Re: Misunderstanding negative look behind
by cosimo (Hermit) on May 30, 2012 at 11:00 UTC

    Maybe what you want is positive look-behind instead of negative?

    $ perl -lane 'print if /(?<=10\.20\.11\.99\s)kvm-test-v06.*/' your-hos +ts-file 10.20.11.99 kvm-test-v06.example.com kvm-test-v06
Re: Misunderstanding negative look behind
by bronto (Priest) on May 31, 2012 at 11:31 UTC

    First of all, thanks to all those who commented. Unfortunately, nobody really captured what my problem is, and the answers don't match the question. Usually, when this happens it's the asker's fault, so please excuse me if I didn't state my question clearly.

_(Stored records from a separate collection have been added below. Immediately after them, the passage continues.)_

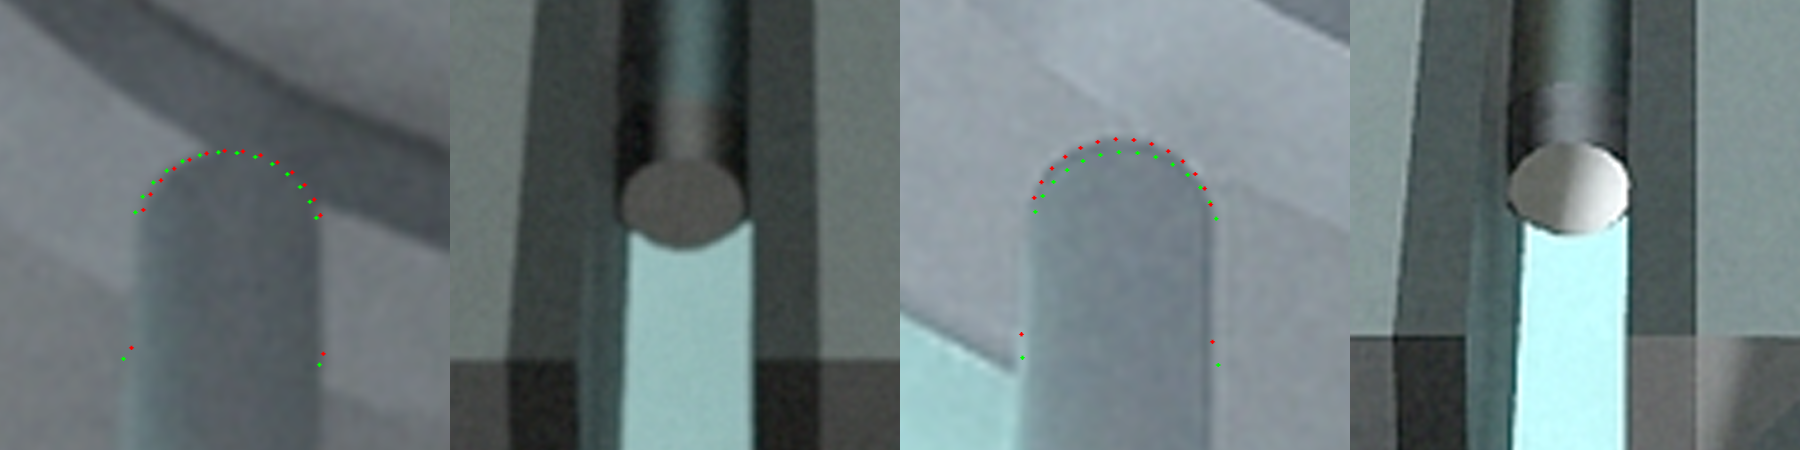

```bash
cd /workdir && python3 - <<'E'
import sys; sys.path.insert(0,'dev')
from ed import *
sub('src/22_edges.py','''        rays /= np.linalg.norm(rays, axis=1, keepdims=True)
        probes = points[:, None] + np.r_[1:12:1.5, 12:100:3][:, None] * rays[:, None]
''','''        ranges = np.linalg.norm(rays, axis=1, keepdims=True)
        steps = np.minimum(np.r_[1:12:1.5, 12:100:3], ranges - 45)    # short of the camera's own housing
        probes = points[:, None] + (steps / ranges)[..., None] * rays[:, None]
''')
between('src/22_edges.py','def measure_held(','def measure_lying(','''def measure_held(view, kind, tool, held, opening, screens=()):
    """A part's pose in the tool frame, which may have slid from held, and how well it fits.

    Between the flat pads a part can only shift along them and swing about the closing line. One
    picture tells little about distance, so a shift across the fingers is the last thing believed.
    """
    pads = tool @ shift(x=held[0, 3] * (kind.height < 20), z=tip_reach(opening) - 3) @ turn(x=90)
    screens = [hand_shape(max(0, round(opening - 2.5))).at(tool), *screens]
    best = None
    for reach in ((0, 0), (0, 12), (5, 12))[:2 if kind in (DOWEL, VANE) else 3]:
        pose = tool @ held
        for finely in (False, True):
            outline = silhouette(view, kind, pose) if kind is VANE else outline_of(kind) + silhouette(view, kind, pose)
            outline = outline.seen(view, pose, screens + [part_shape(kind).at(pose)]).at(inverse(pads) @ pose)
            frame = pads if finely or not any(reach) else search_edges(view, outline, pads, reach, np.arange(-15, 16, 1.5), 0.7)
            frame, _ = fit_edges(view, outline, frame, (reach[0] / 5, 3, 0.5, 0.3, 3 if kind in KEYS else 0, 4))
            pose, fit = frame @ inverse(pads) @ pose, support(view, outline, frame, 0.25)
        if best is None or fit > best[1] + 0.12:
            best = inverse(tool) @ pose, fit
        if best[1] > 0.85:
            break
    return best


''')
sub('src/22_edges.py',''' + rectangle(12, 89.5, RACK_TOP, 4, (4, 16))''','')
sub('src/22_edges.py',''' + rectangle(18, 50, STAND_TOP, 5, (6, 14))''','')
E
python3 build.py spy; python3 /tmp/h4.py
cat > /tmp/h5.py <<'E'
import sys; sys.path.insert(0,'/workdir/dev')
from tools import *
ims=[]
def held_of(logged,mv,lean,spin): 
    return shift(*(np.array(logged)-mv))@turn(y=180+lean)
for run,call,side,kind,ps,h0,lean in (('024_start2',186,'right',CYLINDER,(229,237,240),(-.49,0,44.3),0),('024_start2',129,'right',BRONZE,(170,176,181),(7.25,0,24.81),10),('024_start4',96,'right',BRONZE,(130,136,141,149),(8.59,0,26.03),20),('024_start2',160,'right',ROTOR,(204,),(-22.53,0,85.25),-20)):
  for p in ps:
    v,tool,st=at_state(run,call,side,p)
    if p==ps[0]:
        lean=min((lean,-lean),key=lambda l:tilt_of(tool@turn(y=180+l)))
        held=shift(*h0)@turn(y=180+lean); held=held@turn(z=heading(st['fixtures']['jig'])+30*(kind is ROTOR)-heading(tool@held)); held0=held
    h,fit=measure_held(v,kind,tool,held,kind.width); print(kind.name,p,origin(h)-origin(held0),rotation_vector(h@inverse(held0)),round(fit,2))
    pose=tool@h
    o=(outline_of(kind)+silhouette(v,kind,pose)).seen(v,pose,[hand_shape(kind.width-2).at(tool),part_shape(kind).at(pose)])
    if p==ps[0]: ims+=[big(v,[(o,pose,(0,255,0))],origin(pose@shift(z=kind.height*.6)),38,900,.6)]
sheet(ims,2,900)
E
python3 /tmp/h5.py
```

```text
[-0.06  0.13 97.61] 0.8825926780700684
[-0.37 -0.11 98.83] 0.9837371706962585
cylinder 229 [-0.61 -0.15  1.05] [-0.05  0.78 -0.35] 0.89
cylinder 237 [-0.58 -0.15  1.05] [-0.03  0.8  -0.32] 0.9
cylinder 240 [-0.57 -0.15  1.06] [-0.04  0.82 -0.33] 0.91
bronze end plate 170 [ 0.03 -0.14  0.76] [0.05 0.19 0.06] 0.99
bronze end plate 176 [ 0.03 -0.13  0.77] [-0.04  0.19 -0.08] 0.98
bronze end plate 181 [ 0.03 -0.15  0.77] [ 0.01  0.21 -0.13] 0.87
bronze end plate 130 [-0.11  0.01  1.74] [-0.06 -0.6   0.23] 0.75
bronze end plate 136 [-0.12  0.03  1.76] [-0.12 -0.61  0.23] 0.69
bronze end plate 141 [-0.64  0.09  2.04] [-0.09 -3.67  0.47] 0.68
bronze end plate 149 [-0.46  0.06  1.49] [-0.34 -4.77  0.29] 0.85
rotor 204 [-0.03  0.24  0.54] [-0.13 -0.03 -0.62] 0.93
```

    My question is: I need one regular expression, which matches lines in an hosts file where the name of a certain machine appears (qualified or not), and it's not associated to that machine's address or to 127.0.1.1.

    BrowserUk's solution doesn't work, because it doesn't cover the case where there is something else between the hostname and the address.

    cosimo's example is catching a good record, not a bad one, so it's out too.

    moritz's procedure doesn't use a single regex, so that doesn't apply as well.

    I was trying to solve that with negative lookbehind (match this name that it's not preceded somewhere in the line by...) but that didn't work for some reason. And, as it turned out, it was even overly complicated.

    The right solution was found by oha, uses negative lookahead (instead of lookbehind), and it's much simpler: this one:

    ^(?!(127\.0\.1\.1|10\.20\.11\.99)\s)([a-fA-F0-9:\.]+)(\s+[a-zA-Z0-9\.\ +-]+)*(\s+kvm-test-v06(?:\.example\.com))(\s+[a-zA-Z0-9\.\-]+)*\s*

    (Some extra grouping is my fault, not oha's).

    I didn't realize that I could say "the beginning of the line is not followed by..." and use lookahead instead of lookbehind.

    Thanks all for trying! And double thanks to oha!

    Ciao!
    --bronto


    In theory, there is no difference between theory and practice. In practice, there is.